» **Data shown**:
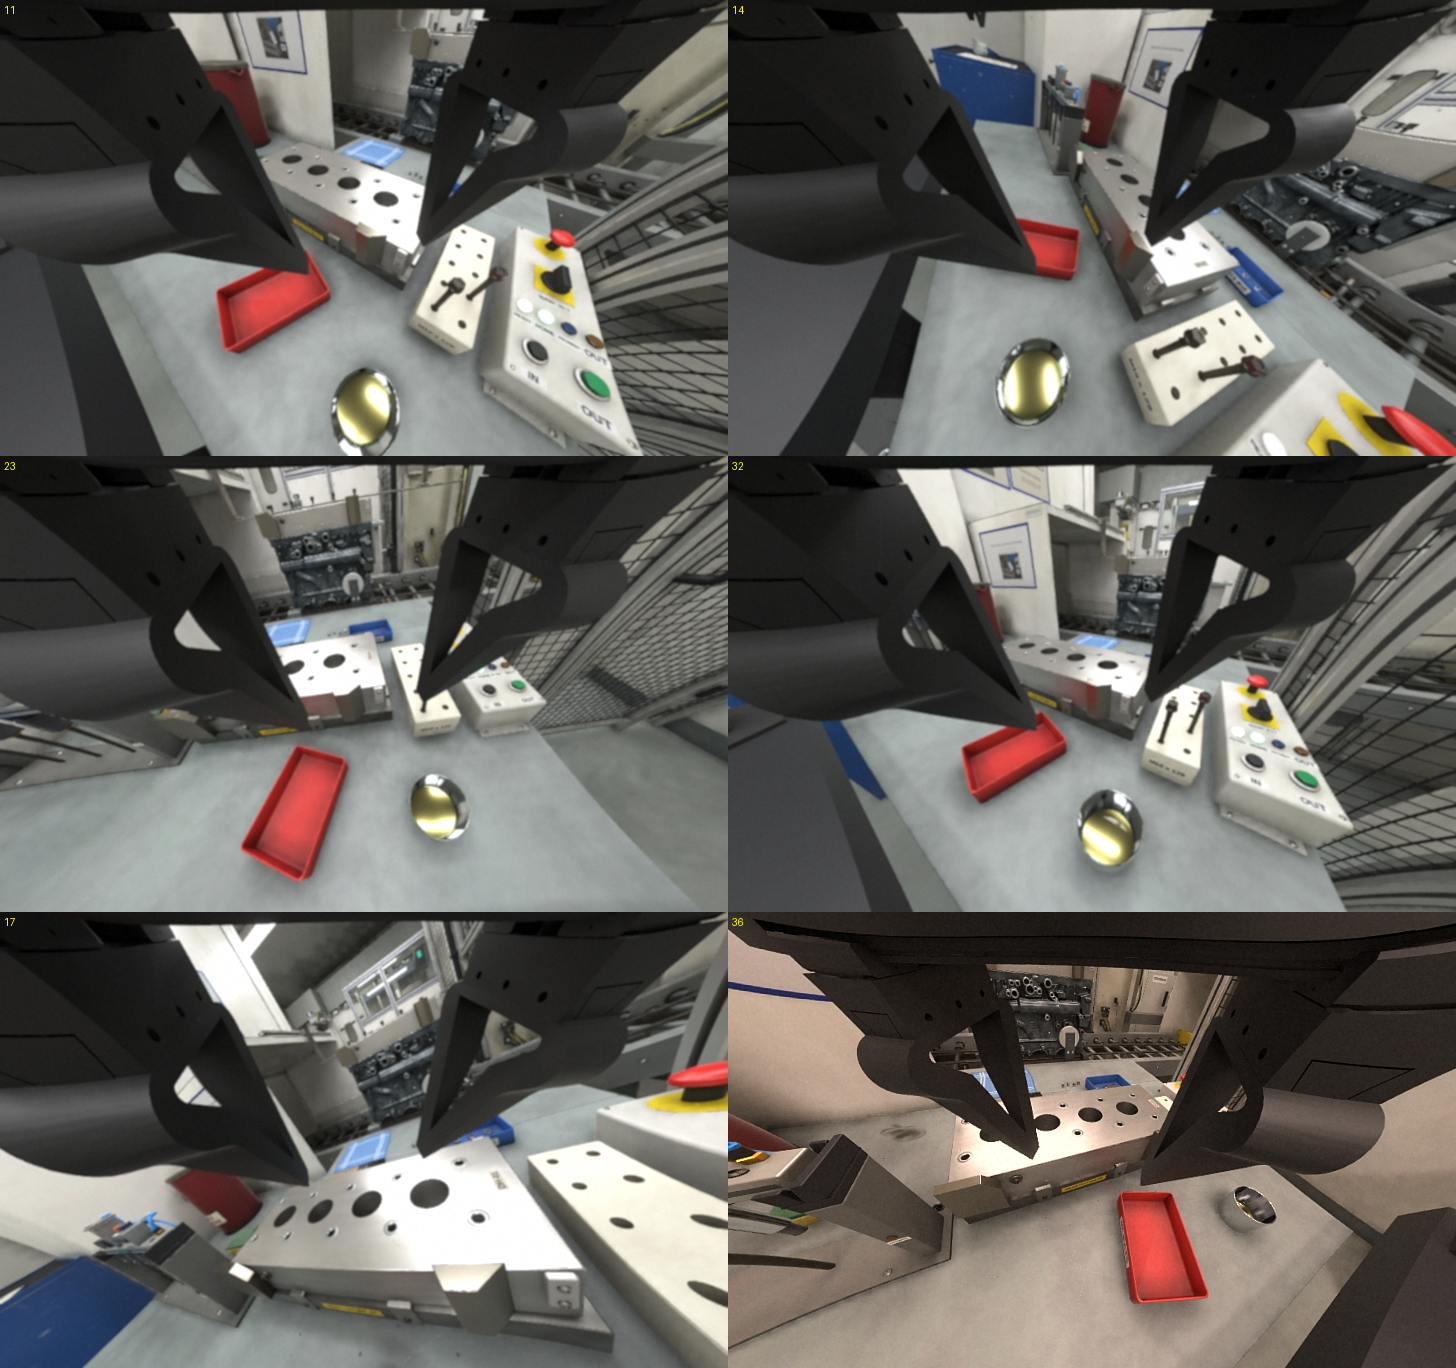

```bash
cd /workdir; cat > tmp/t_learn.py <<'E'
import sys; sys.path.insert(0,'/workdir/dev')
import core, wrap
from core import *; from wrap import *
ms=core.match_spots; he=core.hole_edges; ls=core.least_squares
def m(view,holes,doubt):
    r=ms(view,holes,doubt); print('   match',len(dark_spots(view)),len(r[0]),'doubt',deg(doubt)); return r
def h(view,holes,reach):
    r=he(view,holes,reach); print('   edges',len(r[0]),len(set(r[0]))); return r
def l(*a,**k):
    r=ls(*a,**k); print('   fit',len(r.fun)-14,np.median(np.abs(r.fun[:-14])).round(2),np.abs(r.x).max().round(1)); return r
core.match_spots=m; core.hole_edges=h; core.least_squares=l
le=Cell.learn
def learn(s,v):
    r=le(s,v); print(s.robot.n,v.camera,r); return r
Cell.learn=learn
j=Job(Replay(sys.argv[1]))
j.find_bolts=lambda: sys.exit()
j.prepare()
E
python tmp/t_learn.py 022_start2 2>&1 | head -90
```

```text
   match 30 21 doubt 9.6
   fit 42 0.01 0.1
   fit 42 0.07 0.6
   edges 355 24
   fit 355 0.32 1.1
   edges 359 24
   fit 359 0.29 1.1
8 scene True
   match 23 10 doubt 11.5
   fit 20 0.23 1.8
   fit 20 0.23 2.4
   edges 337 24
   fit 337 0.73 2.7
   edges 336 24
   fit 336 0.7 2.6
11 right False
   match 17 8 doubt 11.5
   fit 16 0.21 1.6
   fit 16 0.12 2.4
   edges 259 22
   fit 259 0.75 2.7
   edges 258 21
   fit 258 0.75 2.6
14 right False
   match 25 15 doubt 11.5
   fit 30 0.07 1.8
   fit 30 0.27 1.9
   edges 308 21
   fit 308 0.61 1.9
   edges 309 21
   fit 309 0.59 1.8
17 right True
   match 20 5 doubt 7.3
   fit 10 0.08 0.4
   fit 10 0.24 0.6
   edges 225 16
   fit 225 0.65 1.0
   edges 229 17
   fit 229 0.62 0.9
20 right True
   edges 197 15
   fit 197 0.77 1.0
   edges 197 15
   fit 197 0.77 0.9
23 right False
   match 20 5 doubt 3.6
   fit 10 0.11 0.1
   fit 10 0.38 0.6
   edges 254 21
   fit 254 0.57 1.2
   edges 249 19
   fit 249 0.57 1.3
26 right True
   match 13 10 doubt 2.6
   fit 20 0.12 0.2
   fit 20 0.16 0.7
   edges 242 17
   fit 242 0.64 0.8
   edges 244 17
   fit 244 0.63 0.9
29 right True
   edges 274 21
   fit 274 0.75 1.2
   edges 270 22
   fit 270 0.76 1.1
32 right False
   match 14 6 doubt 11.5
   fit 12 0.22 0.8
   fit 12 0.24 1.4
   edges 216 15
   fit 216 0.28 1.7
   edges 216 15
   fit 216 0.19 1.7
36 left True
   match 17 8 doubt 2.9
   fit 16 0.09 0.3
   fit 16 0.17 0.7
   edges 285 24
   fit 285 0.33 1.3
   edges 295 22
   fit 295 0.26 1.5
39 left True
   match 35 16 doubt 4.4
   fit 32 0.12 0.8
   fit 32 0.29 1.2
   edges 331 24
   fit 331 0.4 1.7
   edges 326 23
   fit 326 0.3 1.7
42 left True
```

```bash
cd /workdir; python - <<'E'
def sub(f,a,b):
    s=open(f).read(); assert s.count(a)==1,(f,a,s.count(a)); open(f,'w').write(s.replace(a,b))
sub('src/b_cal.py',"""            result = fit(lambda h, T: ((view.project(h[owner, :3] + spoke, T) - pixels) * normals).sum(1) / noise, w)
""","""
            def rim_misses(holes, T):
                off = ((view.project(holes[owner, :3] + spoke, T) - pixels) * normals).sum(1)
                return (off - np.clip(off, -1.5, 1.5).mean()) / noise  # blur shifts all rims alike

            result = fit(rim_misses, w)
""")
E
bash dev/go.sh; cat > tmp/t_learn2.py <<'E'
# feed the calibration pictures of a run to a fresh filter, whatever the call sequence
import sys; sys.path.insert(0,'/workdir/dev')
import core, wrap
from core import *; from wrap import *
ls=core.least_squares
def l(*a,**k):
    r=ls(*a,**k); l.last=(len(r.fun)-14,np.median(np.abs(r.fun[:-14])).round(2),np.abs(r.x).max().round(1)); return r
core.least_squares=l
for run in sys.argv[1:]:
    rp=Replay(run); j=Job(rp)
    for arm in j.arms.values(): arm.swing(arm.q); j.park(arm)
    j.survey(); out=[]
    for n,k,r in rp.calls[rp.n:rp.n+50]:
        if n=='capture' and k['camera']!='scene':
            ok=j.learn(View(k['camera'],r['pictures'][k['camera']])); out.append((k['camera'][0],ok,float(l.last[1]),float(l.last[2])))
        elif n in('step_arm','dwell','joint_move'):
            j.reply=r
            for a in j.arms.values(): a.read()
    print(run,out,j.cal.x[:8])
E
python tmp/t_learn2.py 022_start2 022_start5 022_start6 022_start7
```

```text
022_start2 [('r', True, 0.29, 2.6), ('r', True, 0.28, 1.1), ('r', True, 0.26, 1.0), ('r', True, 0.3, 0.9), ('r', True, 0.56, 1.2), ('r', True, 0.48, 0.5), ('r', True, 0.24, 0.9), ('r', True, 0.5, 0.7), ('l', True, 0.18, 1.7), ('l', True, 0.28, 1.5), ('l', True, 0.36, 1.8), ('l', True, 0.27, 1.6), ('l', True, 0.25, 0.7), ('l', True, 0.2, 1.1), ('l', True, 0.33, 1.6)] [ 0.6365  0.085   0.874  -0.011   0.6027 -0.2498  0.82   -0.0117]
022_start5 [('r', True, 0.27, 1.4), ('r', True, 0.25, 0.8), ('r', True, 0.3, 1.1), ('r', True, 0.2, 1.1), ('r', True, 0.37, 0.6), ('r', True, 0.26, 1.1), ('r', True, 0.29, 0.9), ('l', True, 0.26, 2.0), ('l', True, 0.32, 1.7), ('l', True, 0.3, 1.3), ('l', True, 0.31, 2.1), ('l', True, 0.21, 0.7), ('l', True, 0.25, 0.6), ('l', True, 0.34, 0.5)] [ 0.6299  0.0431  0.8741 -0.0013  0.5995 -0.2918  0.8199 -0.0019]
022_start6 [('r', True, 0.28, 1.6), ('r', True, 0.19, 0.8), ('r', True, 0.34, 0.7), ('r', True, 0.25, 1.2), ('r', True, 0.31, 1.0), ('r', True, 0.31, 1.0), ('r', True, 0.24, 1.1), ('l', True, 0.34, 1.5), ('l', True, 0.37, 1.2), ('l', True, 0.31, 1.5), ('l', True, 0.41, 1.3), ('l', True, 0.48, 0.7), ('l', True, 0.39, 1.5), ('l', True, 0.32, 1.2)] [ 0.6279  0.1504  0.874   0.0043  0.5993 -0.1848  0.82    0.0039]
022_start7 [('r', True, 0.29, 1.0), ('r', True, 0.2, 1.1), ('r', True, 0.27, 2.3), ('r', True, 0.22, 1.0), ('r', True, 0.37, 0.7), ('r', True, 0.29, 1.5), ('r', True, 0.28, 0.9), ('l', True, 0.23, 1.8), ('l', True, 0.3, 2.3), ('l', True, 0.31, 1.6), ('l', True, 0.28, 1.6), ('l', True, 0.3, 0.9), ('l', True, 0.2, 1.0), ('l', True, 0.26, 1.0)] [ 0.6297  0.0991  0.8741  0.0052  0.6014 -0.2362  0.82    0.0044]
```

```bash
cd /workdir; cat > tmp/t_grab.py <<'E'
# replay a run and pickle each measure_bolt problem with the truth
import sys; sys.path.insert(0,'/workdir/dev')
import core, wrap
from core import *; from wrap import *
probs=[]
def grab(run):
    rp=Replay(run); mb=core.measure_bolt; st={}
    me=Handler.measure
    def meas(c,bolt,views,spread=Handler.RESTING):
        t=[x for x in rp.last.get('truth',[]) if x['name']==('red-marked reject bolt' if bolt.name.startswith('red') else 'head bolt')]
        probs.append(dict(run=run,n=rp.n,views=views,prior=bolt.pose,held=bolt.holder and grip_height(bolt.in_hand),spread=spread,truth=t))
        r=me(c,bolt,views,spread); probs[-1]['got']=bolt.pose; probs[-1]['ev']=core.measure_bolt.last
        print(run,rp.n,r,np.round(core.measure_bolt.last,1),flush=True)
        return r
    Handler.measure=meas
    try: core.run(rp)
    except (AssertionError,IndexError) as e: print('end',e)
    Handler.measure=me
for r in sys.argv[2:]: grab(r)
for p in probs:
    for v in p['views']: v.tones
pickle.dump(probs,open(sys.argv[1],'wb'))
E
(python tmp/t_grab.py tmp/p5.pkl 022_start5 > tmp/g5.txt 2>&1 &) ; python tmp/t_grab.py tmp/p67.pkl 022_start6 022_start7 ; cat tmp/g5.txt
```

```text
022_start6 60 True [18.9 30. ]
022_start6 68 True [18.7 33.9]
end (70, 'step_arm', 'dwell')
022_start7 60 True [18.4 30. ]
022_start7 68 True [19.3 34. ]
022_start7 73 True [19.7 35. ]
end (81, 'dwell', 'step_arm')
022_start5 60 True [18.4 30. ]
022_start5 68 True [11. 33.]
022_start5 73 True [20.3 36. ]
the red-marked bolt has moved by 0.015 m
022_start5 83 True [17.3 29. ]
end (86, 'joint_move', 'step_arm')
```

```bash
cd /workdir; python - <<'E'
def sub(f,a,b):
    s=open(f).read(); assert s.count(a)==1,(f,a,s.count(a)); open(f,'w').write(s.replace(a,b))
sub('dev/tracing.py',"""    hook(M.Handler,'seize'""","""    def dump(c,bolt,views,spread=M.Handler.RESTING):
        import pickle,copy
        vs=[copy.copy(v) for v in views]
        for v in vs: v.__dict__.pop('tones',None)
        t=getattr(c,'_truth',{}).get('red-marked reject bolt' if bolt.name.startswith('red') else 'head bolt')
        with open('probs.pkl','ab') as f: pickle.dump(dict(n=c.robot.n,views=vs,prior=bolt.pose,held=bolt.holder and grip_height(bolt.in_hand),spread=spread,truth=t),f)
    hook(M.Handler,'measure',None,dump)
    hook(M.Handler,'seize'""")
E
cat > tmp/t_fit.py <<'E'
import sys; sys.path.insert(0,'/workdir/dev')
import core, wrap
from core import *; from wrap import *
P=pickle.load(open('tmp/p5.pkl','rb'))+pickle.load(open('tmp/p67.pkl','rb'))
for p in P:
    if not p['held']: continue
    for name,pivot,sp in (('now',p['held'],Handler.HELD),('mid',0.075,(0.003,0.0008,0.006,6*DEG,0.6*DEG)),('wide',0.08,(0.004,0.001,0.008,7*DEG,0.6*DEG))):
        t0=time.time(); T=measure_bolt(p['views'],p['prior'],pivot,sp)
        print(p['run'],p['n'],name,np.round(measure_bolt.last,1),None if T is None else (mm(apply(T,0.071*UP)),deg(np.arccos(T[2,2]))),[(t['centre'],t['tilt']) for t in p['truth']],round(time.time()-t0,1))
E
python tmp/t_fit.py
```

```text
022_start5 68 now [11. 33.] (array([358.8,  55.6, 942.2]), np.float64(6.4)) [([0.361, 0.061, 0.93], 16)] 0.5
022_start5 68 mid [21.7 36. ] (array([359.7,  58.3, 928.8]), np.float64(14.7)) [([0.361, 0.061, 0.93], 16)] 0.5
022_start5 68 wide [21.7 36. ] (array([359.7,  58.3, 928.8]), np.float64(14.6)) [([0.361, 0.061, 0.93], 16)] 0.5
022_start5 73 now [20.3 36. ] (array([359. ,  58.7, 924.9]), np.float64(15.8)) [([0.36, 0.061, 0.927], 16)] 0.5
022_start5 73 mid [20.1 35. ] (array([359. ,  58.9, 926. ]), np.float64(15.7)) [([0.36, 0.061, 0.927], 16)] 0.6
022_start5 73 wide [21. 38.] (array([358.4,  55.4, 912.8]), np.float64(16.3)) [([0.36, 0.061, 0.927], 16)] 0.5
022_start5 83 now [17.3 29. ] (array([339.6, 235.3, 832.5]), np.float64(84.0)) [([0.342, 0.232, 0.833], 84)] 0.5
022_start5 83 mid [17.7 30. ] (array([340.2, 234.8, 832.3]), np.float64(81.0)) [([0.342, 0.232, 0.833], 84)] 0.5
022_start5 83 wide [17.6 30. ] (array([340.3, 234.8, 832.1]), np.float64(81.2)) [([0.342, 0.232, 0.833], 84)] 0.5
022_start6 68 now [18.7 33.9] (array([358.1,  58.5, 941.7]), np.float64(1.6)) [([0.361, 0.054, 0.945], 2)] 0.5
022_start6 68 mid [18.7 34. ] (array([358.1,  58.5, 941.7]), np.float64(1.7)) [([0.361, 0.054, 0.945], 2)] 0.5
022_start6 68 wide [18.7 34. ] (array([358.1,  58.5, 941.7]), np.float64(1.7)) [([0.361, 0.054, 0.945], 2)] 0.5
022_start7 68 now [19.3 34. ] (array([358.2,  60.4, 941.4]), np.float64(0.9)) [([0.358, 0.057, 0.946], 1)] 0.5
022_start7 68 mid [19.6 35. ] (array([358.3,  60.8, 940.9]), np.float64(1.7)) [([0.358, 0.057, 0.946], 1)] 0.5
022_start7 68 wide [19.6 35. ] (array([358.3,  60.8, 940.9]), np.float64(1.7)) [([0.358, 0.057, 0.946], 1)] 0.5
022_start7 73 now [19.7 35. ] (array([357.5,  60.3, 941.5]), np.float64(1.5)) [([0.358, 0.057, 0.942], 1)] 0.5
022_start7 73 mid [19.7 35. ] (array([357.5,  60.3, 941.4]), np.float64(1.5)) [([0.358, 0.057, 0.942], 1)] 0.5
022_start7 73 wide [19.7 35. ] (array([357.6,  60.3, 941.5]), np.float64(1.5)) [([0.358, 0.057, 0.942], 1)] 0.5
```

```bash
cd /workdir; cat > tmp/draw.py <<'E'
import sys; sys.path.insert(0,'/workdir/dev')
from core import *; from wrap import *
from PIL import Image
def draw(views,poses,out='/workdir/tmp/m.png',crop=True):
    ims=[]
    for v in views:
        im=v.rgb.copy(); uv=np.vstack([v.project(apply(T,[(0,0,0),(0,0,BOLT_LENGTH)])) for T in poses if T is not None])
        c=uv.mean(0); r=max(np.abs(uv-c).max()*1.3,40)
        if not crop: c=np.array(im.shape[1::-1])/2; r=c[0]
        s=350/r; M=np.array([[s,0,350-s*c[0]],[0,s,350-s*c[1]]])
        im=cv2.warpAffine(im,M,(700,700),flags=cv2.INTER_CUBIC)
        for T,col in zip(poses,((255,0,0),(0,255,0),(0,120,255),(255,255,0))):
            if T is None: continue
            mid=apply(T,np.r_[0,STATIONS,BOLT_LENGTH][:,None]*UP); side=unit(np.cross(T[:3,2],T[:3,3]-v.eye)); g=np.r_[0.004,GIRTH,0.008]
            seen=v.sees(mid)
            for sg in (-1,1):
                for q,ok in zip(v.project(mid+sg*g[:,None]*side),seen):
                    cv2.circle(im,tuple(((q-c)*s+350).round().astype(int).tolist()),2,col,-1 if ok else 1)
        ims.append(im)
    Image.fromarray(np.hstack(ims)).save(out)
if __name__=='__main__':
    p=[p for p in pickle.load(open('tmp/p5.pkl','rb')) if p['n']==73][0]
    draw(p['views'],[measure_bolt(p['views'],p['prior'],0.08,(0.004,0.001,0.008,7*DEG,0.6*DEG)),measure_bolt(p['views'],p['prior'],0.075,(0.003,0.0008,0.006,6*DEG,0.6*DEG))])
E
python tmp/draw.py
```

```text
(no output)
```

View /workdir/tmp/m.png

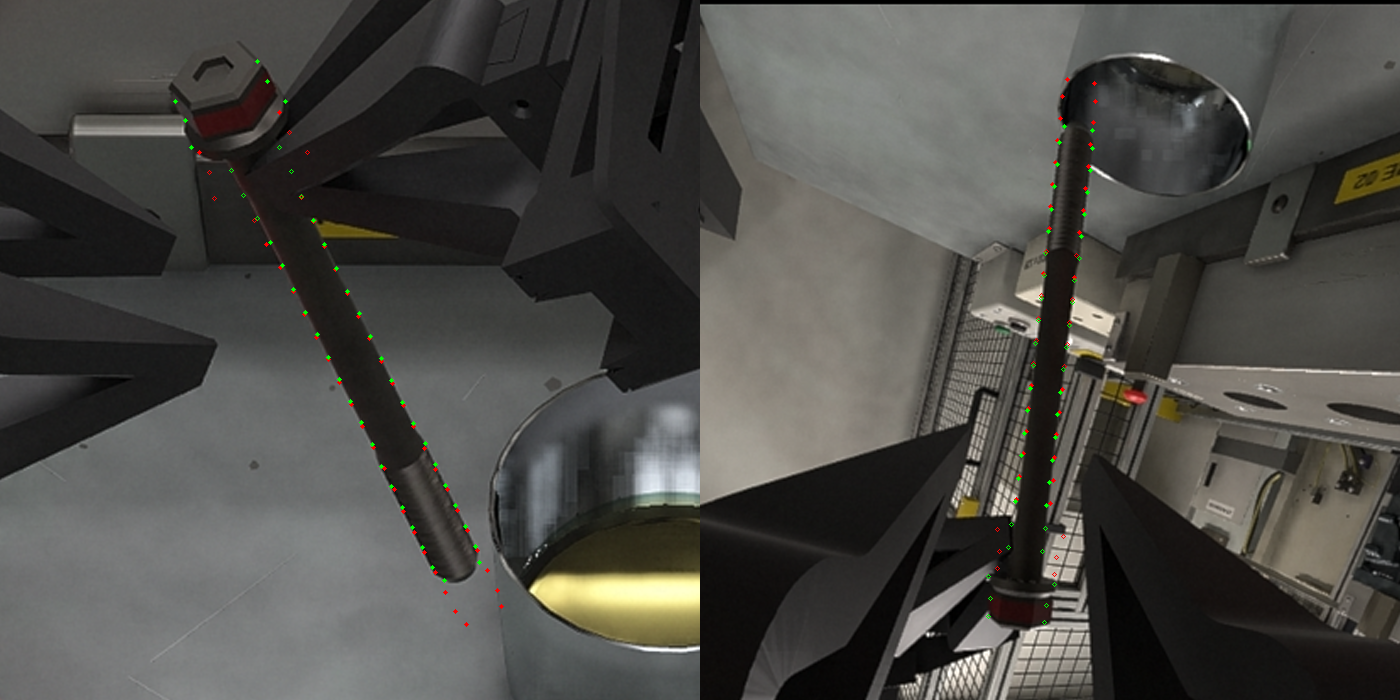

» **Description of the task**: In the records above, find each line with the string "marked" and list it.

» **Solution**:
        t=[x for x in rp.last.get('truth',[]) if x['name']==('red-marked reject bolt' if bolt.name.startswith('red') else 'head bolt')]
the red-marked bolt has moved by 0.015 m
        t=getattr(c,'_truth',{}).get('red-marked reject bolt' if bolt.name.startswith('red') else 'head bolt')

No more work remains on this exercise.